In schwierigen Umständen begegnen wir vielleicht Menschen, die wir nie kennen gelernt hätten, wenn wir diese Erfahrung nicht gemacht hätten. Joseph kümmerte sich um die beiden Gefangenen. Er beantwortete die Fragen ihrer Herzen nach den Gedanken Gottes. Joseph war bereit, zu dienen und Menschen zu Gott zu bringen.
Darin liegt eine grosse Lektion für uns alle. Die Umstände in unserem Leben, die uns aus menschlicher Sicht am schlimmsten zu sein scheinen, kann Gott benutzen, um daraus das Beste zu seiner Ehre zu machen. Joseph erlitt ein grosses Unrecht. Er wusste nichts über seine Zukunft. Doch das war nicht seine Hauptbeschäftigung. Er befasste sich vielmehr damit, seinem Gott zu dienen.
Joseph wünschte, aus dem Gefängnis herauszukommen. Darum sagte er zum Mundschenk des Königs: «Erinnere dich an mich, wenn es dir gut geht, und erweise doch Güte an mir und erwähne mich beim Pharao und bring mich aus diesem Haus heraus» (Vers 14). Joseph dachte vielleicht für einen Moment, er habe im Mundschenk die Lösung für sein Problem gefunden. Ich denke, dass jeder von uns sich in einer schweren Prüfung wünscht, Gott würde auf die eine oder andere Weise eingreifen.
Doch gleich darauf wird es still. Joseph ist ruhig. Wir lesen nichts von Hektik, Sorgen oder Ängsten. An seiner Stelle hätte ich mir nach dem Gespräch mit dem Mundschenk sofort viele Fragen gestellt: «Wird er sich an mich erinnern?» Und: «Wann wird er an mich denken?» Und: «Wird er gegenüber dem Pharao die richtigen Worte verwenden?» Und: «Wie wird der Pharao reagieren?»
Wie geht es weiter?
Kapitel 40 endet auf eine verwirrende Weise: «Aber der Oberste der Mundschenken dachte nicht mehr an Joseph und vergass ihn» (Vers 23).
Was sollte Joseph in diesem Moment tun? Warten und nochmals warten. Wie lange? Viele Tage? Einige Monate? Nein, er wartete von jenem Zeitpunkt an mindestens zwei Jahre.
Kapitel 40 geht also zu Ende, ohne dass sich für Joseph etwas geändert hat. Welche Lehren können wir aus seinem Verhalten in dieser Begebenheit ziehen?

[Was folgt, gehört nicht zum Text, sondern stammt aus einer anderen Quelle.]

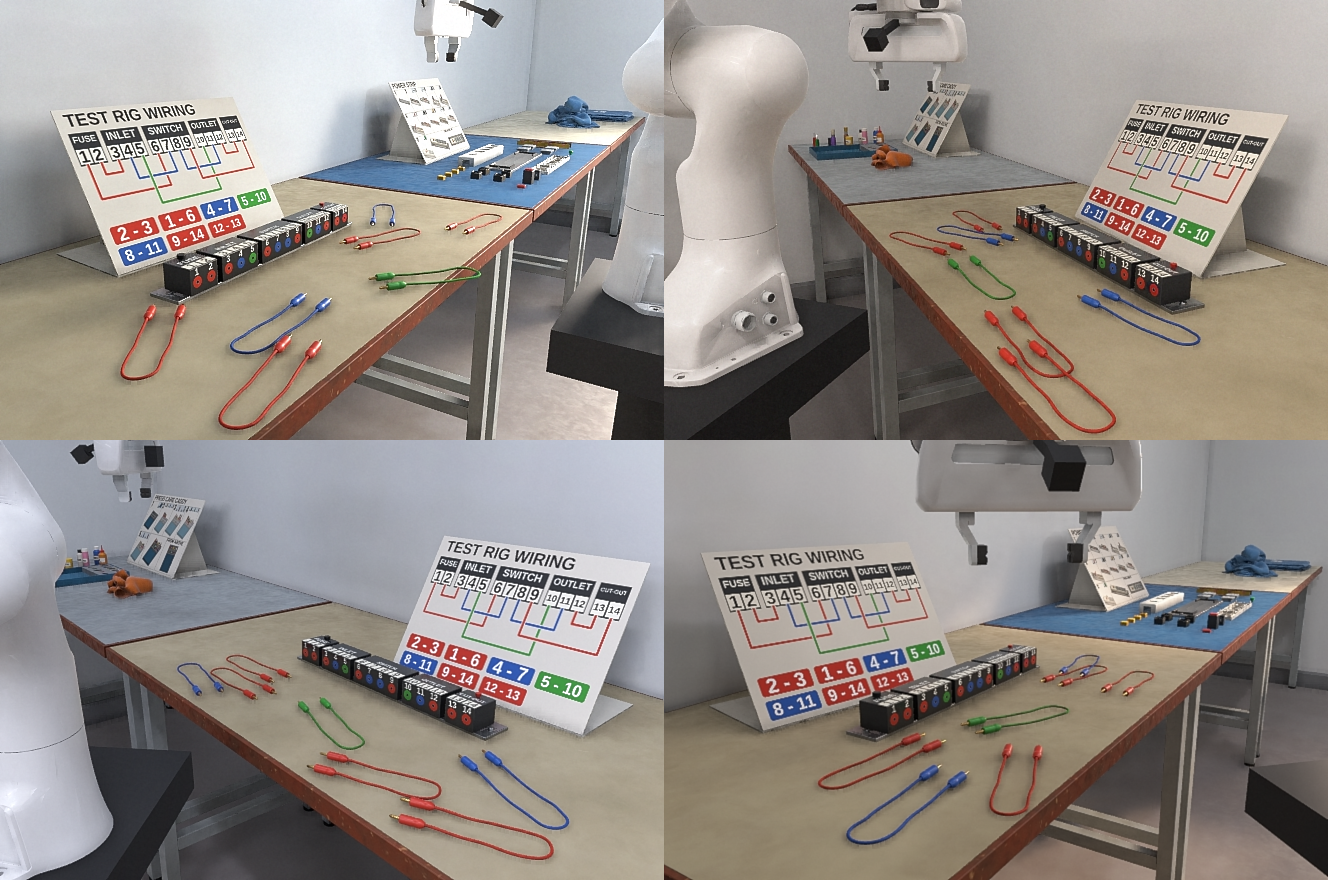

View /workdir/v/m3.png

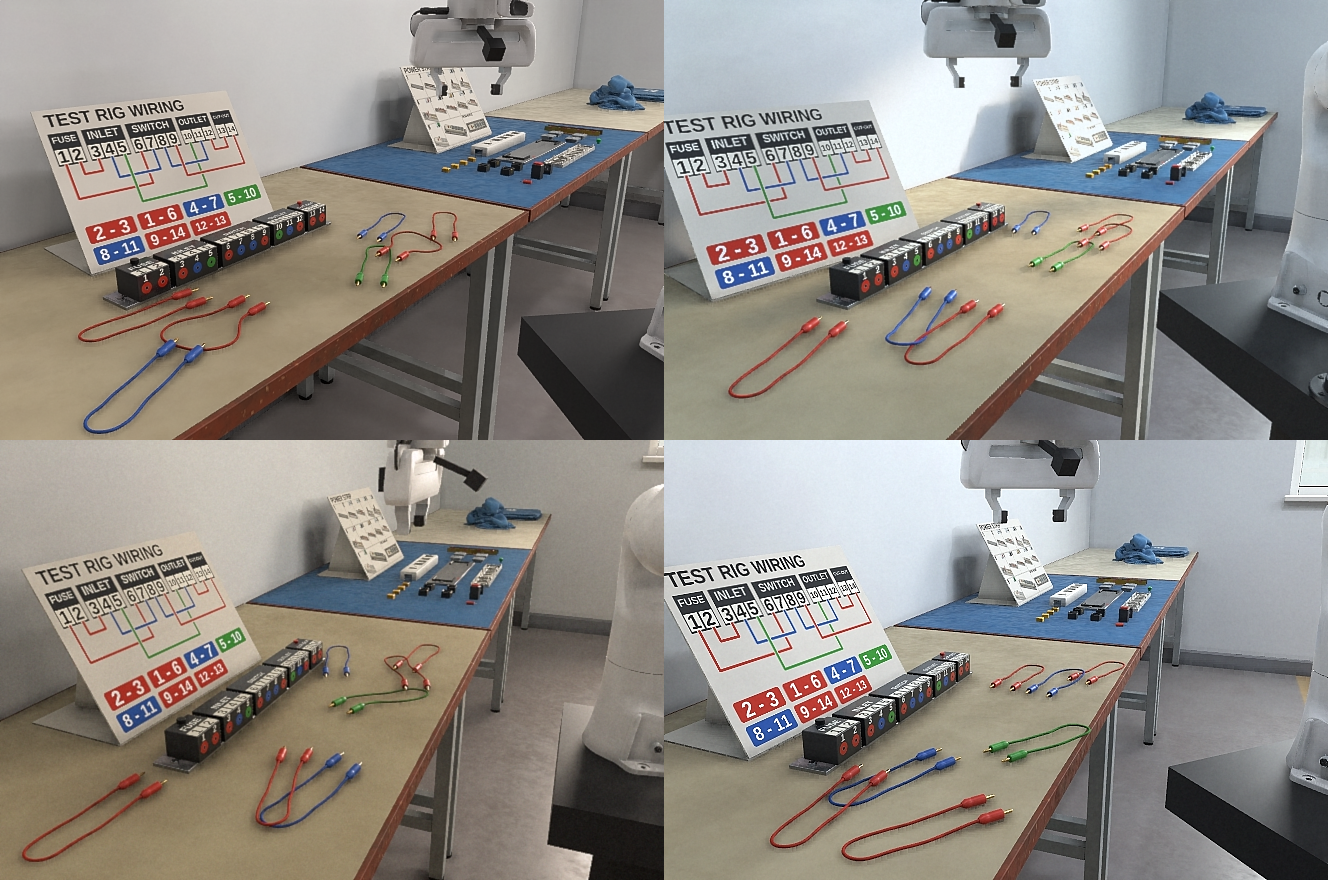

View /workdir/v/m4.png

- Völlige Abhängigkeit von Gott
- Treue und Stabilität
- Strahlender Glaube
- Bereitschaft, Gott auch unter schwierigen Bedingungen zu dienen
- Bereitschaft, anderen zu helfen, selbst wenn wir menschlich dazu neigen, uns nur mit uns selbst zu beschäftigen
Das sind Dinge, die bleiben und in Gottes Augen wertvoll sind. Es ist das, was Er von den Seinen wünscht, wenn es eine lange Wartezeit gibt, wenn wir in Umstände kommen, die wir nicht verstehen und die unseren Glauben auf die Probe stellen.
Befiehl dem HERRN deinen Weg und vertraue auf ihn, und er wird handeln! … Vertraue still dem HERRN und harre auf ihn! (Psalm 37,5.7).
Wenn du auch sagst, du schaust ihn nicht – die Rechtssache ist vor ihm; so harre auf ihn. (Hiob 35,14).